The steward announced dinner. Wynand knocked at her door and accompanied her to the dining salon. His manner puzzled her: it was gay, but the sense of calm in the gaiety suggested a peculiar earnestness.

She asked, when they were seated at the table:

"Why did you leave me alone?"

"I thought you might want to be alone."

"To get used to the idea?"

"If you wish to put it that way."

"I was used to it before I came to your office."

"Yes, of course. Forgive me for implying any weakness in you. I know better. By the way, you haven't asked me where we're going."

"That, too, would be weakness."

"True. I'm glad you don't care. Because I never have any definite destination. This ship is not for going to places, but for getting away from them. When I stop at a port, it's only for the sheer pleasure of leaving it. I always think: Here's one more spot that can't hold me."

"I used to travel a great deal. I always felt just like that. I've been told it's because I'm a hater of mankind."

"You're not foolish enough to believe that, are you?"

"I don't know."

"Surely you've seen through that particular stupidity. I mean the one that claims the pig is the symbol of love for humanity — the creature that accepts anything. As a matter of fact, the person who loves everybody and feels at home everywhere is the true hater of mankind. He expects nothing of men, so no form of depravity can outrage him."

"You mean the person who says that there's some good in the worst of us?"

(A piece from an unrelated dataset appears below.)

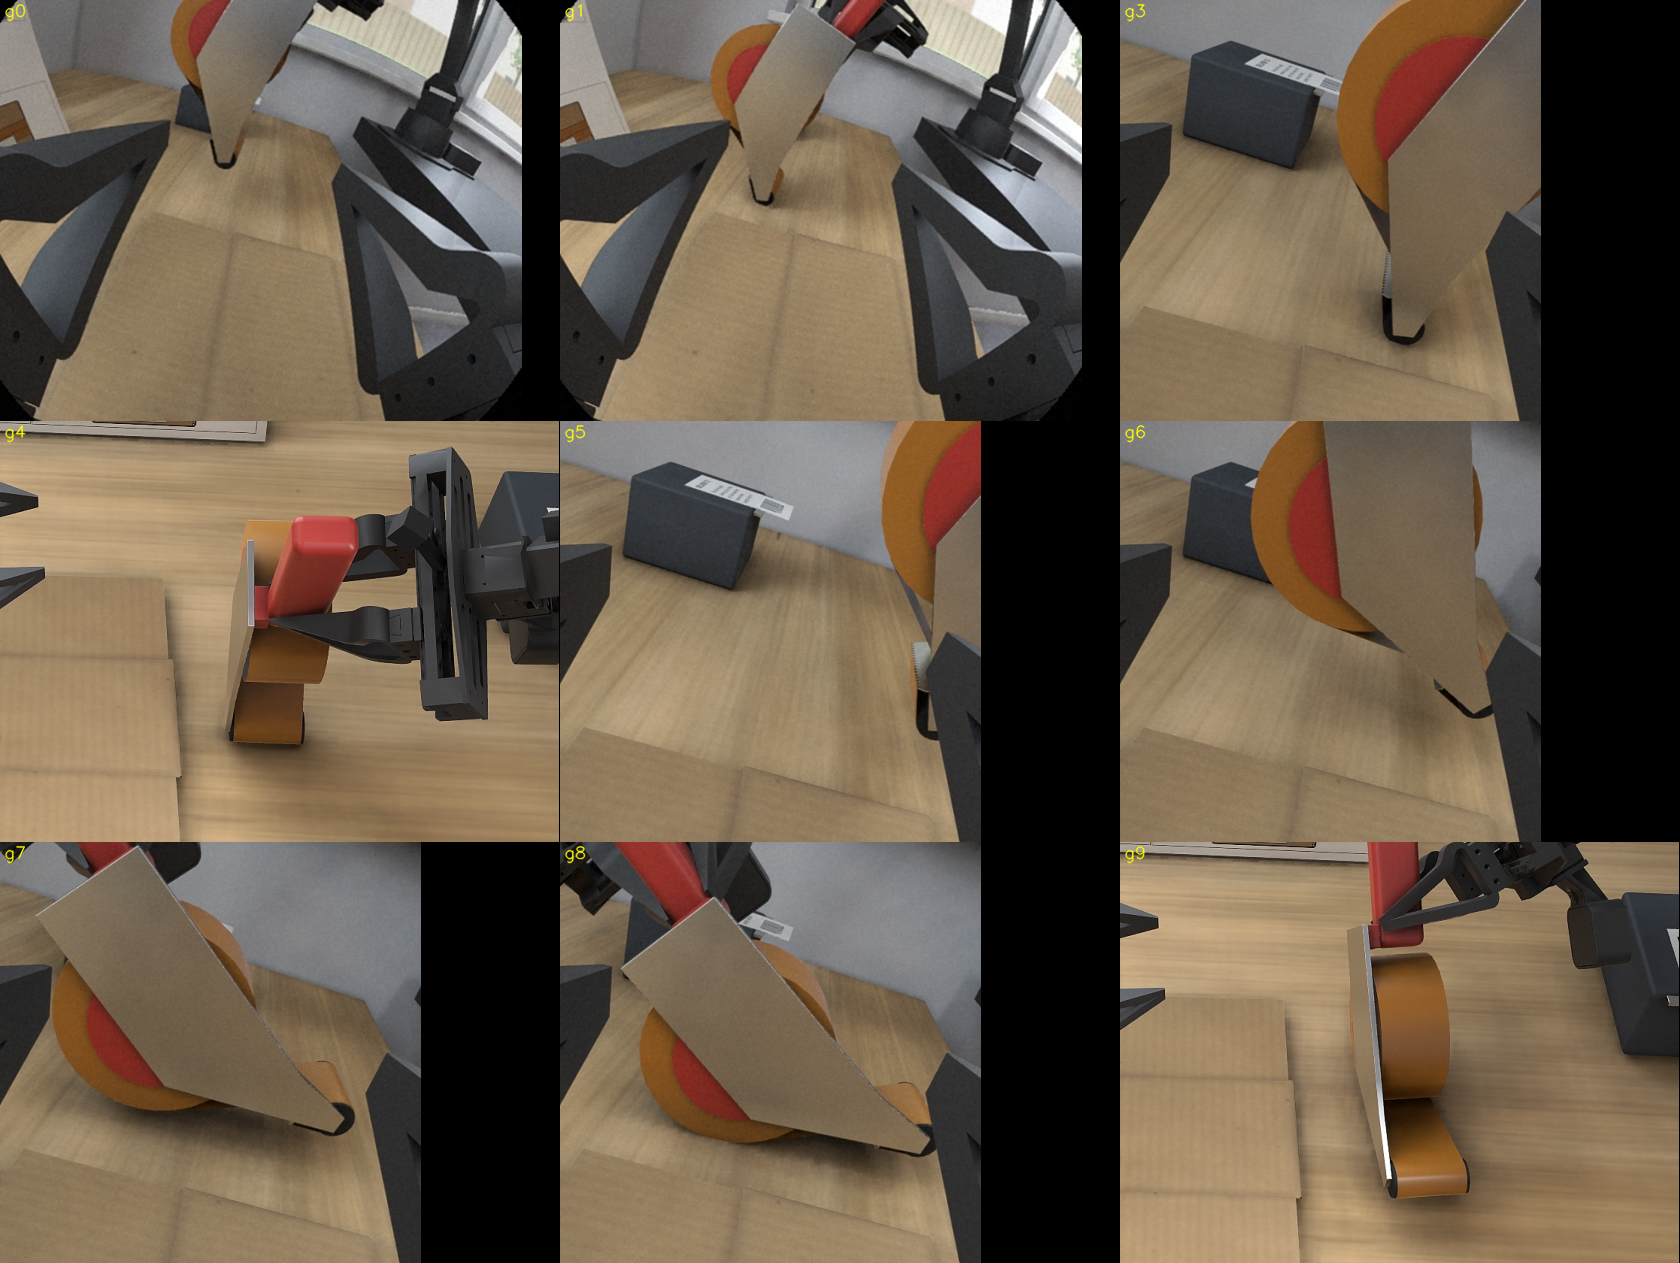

"I mean the person who has the filthy insolence to claim that he loves equally the man who made that statue of you and the man who makes a Mickey Mouse balloon to sell on street corners. I mean the person who loves the men who prefer the Mickey Mouse to your statue — and there are many of that kind. I mean the person who loves Joan of Arc and the salesgirls in dress shops on Broadway — with an equal fervor. I mean the person who loves your beauty and the women he sees in a subway — the kind that can't cross their knees and show flesh hanging publicly over their garters — with the same sense of exaltation. I mean the person who loves the clean, steady, unfrightened eyes of man looking through a telescope and the white stare of an imbecile — equally, I mean quite a large, generous, magnanimous company. Is it you who hate mankind, Mrs. Keating?"

"You're saying all the things that — since I can remember — since I began to see and think — have been ... " She stopped.